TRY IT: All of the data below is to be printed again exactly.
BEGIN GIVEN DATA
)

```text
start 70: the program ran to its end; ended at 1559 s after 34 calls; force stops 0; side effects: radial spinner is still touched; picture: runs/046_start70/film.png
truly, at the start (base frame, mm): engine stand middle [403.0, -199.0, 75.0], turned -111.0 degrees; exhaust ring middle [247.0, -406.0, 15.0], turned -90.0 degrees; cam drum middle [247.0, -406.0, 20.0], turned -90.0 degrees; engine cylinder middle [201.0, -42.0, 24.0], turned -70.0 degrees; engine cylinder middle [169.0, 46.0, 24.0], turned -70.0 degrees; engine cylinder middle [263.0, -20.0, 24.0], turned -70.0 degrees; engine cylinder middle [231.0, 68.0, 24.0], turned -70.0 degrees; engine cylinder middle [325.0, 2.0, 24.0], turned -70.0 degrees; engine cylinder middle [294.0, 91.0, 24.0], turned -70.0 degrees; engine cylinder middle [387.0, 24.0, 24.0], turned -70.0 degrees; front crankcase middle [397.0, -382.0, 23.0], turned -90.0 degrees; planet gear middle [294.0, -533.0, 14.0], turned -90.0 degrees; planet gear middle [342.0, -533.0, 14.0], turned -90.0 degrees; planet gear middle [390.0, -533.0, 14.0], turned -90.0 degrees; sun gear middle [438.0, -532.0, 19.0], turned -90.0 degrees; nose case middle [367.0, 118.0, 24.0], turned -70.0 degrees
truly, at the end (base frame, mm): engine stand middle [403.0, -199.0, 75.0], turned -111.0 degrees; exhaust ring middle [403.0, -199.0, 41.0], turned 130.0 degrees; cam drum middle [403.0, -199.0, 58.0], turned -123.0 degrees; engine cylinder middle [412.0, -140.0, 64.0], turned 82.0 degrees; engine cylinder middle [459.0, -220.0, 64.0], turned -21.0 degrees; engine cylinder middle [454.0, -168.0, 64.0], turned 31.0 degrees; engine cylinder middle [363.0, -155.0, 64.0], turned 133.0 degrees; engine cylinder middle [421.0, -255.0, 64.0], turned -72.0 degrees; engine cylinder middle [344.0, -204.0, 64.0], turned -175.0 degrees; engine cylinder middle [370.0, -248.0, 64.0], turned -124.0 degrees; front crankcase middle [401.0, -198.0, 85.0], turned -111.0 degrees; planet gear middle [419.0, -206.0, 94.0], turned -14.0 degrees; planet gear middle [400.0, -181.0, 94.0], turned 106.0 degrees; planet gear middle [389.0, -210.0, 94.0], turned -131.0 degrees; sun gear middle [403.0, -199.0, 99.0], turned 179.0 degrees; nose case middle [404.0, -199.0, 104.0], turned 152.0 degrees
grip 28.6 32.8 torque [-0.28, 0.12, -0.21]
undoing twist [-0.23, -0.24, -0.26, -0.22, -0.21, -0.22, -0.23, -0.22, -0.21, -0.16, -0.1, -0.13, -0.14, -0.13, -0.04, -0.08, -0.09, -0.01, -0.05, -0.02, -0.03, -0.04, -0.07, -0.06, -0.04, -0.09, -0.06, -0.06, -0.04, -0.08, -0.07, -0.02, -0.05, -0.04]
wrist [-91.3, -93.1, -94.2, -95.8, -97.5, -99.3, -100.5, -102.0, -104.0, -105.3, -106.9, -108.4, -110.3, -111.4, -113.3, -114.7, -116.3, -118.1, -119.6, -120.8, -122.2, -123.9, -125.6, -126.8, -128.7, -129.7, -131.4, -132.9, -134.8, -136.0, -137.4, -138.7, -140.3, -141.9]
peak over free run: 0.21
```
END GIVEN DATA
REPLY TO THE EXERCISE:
)

```text
start 70: the program ran to its end; ended at 1559 s after 34 calls; force stops 0; side effects: radial spinner is still touched; picture: runs/046_start70/film.png
truly, at the start (base frame, mm): engine stand middle [403.0, -199.0, 75.0], turned -111.0 degrees; exhaust ring middle [247.0, -406.0, 15.0], turned -90.0 degrees; cam drum middle [247.0, -406.0, 20.0], turned -90.0 degrees; engine cylinder middle [201.0, -42.0, 24.0], turned -70.0 degrees; engine cylinder middle [169.0, 46.0, 24.0], turned -70.0 degrees; engine cylinder middle [263.0, -20.0, 24.0], turned -70.0 degrees; engine cylinder middle [231.0, 68.0, 24.0], turned -70.0 degrees; engine cylinder middle [325.0, 2.0, 24.0], turned -70.0 degrees; engine cylinder middle [294.0, 91.0, 24.0], turned -70.0 degrees; engine cylinder middle [387.0, 24.0, 24.0], turned -70.0 degrees; front crankcase middle [397.0, -382.0, 23.0], turned -90.0 degrees; planet gear middle [294.0, -533.0, 14.0], turned -90.0 degrees; planet gear middle [342.0, -533.0, 14.0], turned -90.0 degrees; planet gear middle [390.0, -533.0, 14.0], turned -90.0 degrees; sun gear middle [438.0, -532.0, 19.0], turned -90.0 degrees; nose case middle [367.0, 118.0, 24.0], turned -70.0 degrees
truly, at the end (base frame, mm): engine stand middle [403.0, -199.0, 75.0], turned -111.0 degrees; exhaust ring middle [403.0, -199.0, 41.0], turned 130.0 degrees; cam drum middle [403.0, -199.0, 58.0], turned -123.0 degrees; engine cylinder middle [412.0, -140.0, 64.0], turned 82.0 degrees; engine cylinder middle [459.0, -220.0, 64.0], turned -21.0 degrees; engine cylinder middle [454.0, -168.0, 64.0], turned 31.0 degrees; engine cylinder middle [363.0, -155.0, 64.0], turned 133.0 degrees; engine cylinder middle [421.0, -255.0, 64.0], turned -72.0 degrees; engine cylinder middle [344.0, -204.0, 64.0], turned -175.0 degrees; engine cylinder middle [370.0, -248.0, 64.0], turned -124.0 degrees; front crankcase middle [401.0, -198.0, 85.0], turned -111.0 degrees; planet gear middle [419.0, -206.0, 94.0], turned -14.0 degrees; planet gear middle [400.0, -181.0, 94.0], turned 106.0 degrees; planet gear middle [389.0, -210.0, 94.0], turned -131.0 degrees; sun gear middle [403.0, -199.0, 99.0], turned 179.0 degrees; nose case middle [404.0, -199.0, 104.0], turned 152.0 degrees
grip 28.6 32.8 torque [-0.28, 0.12, -0.21]
undoing twist [-0.23, -0.24, -0.26, -0.22, -0.21, -0.22, -0.23, -0.22, -0.21, -0.16, -0.1, -0.13, -0.14, -0.13, -0.04, -0.08, -0.09, -0.01, -0.05, -0.02, -0.03, -0.04, -0.07, -0.06, -0.04, -0.09, -0.06, -0.06, -0.04, -0.08, -0.07, -0.02, -0.05, -0.04]
wrist [-91.3, -93.1, -94.2, -95.8, -97.5, -99.3, -100.5, -102.0, -104.0, -105.3, -106.9, -108.4, -110.3, -111.4, -113.3, -114.7, -116.3, -118.1, -119.6, -120.8, -122.2, -123.9, -125.6, -126.8, -128.7, -129.7, -131.4, -132.9, -134.8, -136.0, -137.4, -138.7, -140.3, -141.9]
peak over free run: 0.21
```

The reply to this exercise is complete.